Consider next Faux's contention that U.S. companies unfairly use the threat of moving production to Mexico or even farther offshore to leverage wage concessions from their employees and wheedle tax and regulatory relief from state and local governments in the U.S. NAFTA, he writes, "is a potential battering ram aimed at destroying domestic protections that temper modern capitalism."

Faux is, of course, right to suspect that big business is probably up to no good. After the ceaseless cascade of corporate scandals the past couple of years served to reveal how many of the chieftains running U.S. companies have been crooks, thieves, embezzlers and incompetents, who can really argue with the contention that corporate America should not be trusted with the nation's welfare? That animal depicting the true nature of Wall Street these days is neither a bull nor a bear, but a rather mangy weasel.

Still, it is when Faux offers up his solutions for the wrongs he perceives in global trade that he reveals that strange brew of elitism, disingenuity and naivete not altogether uncommon among his progressive audience.

To prevent companies from abusing treaties like NAFTA, Faux evidently wants our trading partners to agree to abide by roughly the same social, labor, environmental and other regulatory constraints that we have here in America. In other words, he would like to deprive U.S. companies of any incentive to move away, and he presumably wants countries like Mexico - whose chief comparative advantage is precisely their more congenial regulatory regimes and a lower cost of doing business - to accede to this gambit. Fat chance, Jeff.

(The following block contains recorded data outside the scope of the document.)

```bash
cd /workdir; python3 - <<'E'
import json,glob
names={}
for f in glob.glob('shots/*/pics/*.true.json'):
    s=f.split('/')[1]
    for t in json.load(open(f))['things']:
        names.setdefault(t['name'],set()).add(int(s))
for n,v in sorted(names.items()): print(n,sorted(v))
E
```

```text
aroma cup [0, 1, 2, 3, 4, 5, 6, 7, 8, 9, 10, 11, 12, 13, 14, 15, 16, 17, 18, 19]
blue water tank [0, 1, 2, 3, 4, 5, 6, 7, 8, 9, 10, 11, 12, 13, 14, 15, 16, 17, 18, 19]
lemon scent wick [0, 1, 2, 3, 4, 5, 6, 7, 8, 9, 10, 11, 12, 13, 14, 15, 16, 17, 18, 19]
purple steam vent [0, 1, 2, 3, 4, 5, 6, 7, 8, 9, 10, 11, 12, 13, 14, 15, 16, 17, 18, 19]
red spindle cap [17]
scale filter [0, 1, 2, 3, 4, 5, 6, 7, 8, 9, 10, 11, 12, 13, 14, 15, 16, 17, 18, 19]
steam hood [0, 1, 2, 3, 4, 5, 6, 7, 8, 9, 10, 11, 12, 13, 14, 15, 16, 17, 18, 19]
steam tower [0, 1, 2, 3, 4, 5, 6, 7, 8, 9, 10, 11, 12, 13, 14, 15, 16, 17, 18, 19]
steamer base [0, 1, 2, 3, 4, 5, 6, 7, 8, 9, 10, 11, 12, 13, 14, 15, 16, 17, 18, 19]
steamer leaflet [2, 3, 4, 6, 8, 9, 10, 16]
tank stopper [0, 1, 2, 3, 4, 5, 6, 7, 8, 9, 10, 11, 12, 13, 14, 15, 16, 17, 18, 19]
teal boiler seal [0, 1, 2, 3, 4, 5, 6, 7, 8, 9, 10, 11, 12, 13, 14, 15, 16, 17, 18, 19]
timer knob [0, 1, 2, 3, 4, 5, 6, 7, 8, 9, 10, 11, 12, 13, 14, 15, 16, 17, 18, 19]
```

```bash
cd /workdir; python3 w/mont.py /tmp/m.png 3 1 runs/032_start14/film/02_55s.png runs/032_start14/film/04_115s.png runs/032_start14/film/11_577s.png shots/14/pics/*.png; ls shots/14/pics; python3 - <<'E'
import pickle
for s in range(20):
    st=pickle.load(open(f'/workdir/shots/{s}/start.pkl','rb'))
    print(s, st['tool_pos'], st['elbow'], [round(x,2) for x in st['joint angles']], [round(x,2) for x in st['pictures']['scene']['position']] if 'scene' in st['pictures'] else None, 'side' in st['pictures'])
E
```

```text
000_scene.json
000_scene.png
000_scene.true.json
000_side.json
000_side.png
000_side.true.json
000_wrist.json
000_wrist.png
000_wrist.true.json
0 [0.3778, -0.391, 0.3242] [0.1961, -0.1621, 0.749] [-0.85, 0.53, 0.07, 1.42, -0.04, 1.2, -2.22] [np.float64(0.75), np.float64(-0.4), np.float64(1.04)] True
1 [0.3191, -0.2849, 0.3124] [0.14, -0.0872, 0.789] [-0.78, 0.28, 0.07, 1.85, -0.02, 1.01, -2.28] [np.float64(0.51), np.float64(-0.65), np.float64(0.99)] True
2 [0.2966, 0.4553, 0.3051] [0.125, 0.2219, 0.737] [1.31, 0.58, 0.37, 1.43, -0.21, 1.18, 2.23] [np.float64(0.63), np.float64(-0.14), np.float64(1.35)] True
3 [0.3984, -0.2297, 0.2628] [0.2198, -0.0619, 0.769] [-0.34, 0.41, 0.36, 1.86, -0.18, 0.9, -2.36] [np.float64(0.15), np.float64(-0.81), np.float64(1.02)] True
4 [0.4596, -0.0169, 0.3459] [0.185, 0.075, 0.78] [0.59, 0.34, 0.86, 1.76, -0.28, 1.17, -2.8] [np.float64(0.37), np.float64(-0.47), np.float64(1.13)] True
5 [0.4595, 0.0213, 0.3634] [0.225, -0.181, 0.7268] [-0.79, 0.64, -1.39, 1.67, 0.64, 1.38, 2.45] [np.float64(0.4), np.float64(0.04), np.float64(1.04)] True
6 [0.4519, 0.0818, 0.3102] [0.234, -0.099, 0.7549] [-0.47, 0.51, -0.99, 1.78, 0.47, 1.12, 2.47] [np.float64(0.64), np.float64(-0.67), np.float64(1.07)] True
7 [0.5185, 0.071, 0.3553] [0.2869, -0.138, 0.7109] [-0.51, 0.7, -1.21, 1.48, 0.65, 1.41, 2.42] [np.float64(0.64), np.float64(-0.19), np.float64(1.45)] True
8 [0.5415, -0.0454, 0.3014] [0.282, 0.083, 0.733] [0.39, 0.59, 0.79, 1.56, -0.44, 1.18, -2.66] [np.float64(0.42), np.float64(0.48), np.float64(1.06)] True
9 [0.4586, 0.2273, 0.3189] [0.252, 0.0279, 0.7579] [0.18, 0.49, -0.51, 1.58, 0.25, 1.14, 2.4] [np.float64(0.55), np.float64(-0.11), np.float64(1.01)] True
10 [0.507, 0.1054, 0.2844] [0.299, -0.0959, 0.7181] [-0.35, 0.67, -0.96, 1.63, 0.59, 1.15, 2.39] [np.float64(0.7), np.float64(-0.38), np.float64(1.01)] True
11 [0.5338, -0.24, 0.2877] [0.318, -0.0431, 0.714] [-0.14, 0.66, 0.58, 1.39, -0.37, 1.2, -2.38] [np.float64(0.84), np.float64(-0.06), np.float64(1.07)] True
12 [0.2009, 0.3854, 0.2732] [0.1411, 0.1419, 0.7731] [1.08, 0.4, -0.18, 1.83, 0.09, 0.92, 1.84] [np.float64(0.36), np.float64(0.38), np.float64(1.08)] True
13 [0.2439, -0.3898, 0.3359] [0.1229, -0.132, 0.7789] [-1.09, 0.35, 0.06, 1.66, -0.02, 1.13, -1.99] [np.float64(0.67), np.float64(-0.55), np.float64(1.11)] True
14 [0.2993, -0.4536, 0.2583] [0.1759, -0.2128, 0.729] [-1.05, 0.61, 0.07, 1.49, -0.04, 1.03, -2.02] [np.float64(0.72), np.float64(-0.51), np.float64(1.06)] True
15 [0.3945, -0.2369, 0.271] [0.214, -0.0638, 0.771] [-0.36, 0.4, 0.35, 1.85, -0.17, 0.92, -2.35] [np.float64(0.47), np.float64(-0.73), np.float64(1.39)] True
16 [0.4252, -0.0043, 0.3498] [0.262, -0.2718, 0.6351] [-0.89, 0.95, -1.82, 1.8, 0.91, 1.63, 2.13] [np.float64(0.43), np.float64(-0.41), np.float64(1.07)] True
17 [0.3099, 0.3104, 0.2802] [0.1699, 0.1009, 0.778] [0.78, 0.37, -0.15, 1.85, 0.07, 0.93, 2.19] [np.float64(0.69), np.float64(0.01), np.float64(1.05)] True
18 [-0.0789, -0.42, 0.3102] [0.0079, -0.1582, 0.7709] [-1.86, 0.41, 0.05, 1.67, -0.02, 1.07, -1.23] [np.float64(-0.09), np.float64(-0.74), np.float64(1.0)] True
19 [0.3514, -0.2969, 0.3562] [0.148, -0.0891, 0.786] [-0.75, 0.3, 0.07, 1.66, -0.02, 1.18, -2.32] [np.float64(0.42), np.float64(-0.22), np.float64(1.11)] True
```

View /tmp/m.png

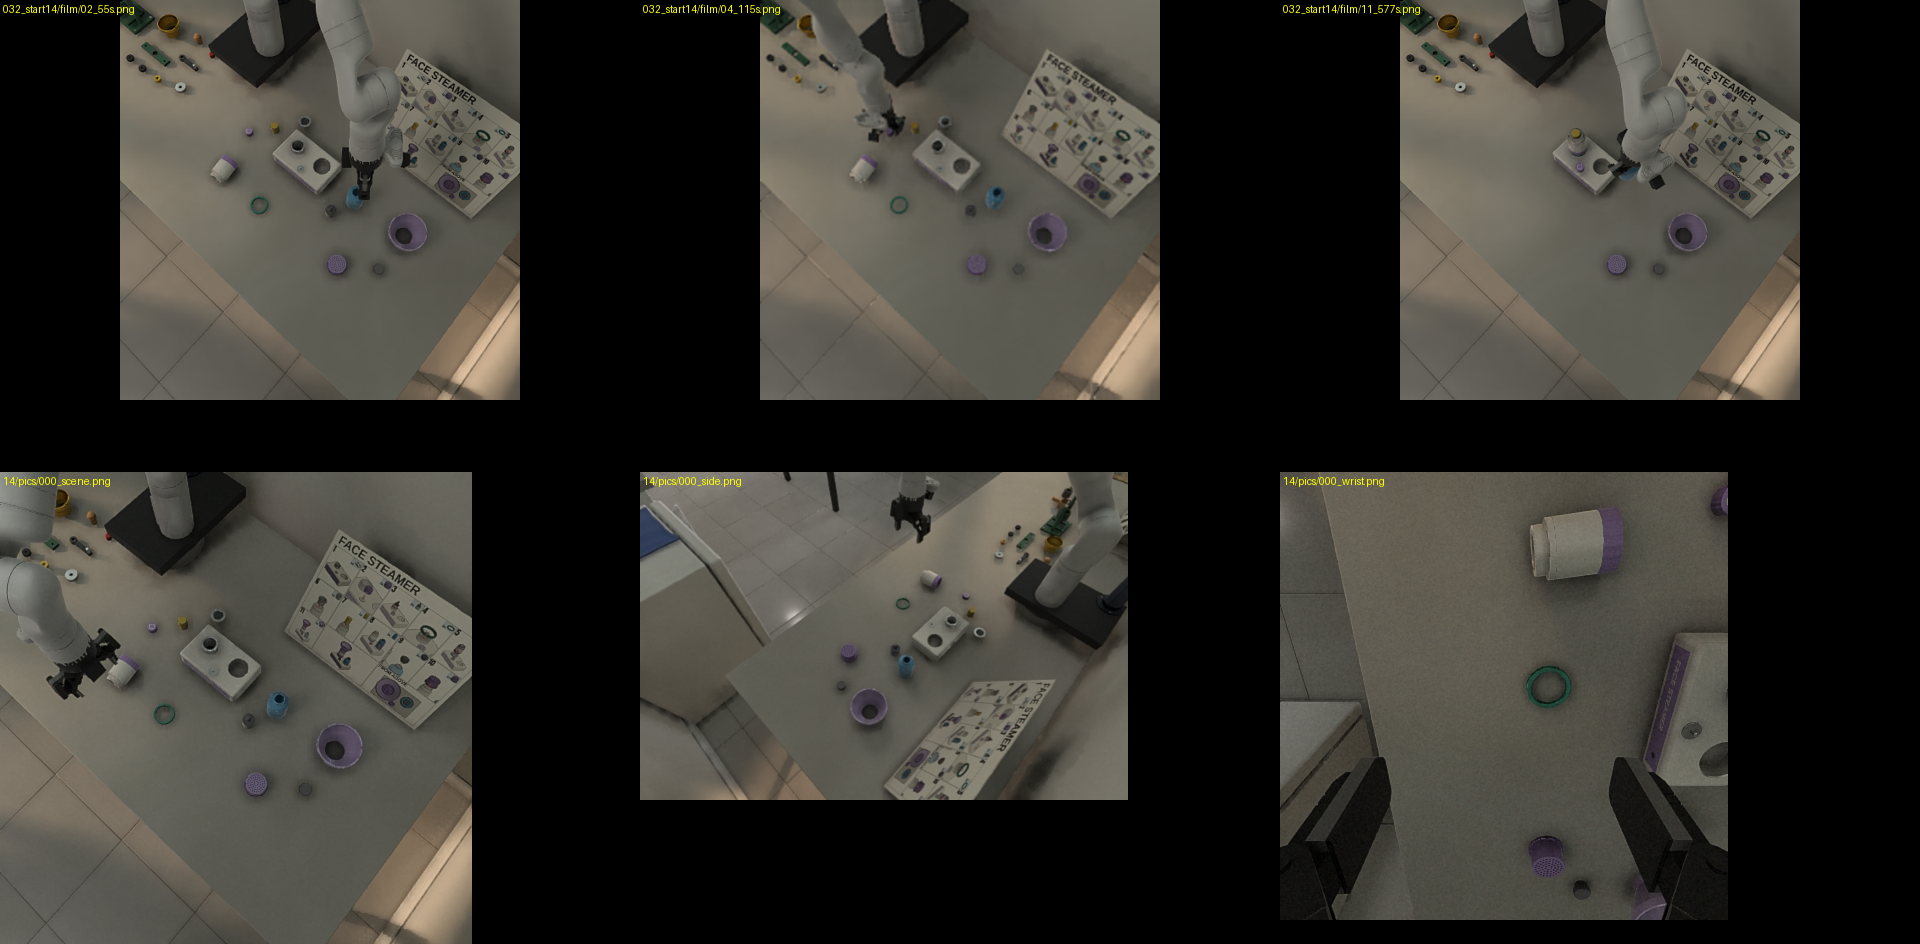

Faux similarly urges that entities like NAFTA and the WTO be governed by a democratic rule-making process and a transparent system for adjudicating disputes, both answerable to "the people." While there is fairly widespread support for just that prescription, a reader of Faux's essay might justifiably ask whether Faux and his progressive colleagues would really be satisfied if "the people" were to support something other than those environmental, worker rights and animal protection measures progressives prefer.

What Faux's crowd really seems to demand of these proposed transnational democratic institutions they profess to desire are not outcomes arrived at democratically but outcomes that merely affirm their own policy ideals.

Notwithstanding a rhetorical head-fake or two in favor of democratic processes, Faux must certainly appreciate that, in a truly democratic international rule-making body, America is a relatively small constituency, and there are few guarantees that the more populous poorer countries might not opt to overlook a host of environmental and social policy safeguards for the sake of more rapid economic growth.

Most remarkably, Faux tacitly ignores how poorly his goals have been served of late by the democratic process here in the U.S. For while many of Faux's progressives feigned to see no difference between Democratic and Republican presidential candidates (and instead mostly cast their ballots for an eccentric narcissist named Ralph Nader), the bad guys stole home!

As a consequence, Faux and his allies will have a difficult time persuading other nations to strengthen their environmental protection laws or more vigorously enforce worker safety rules when our own government is now fast and furiously moving in the opposite direction.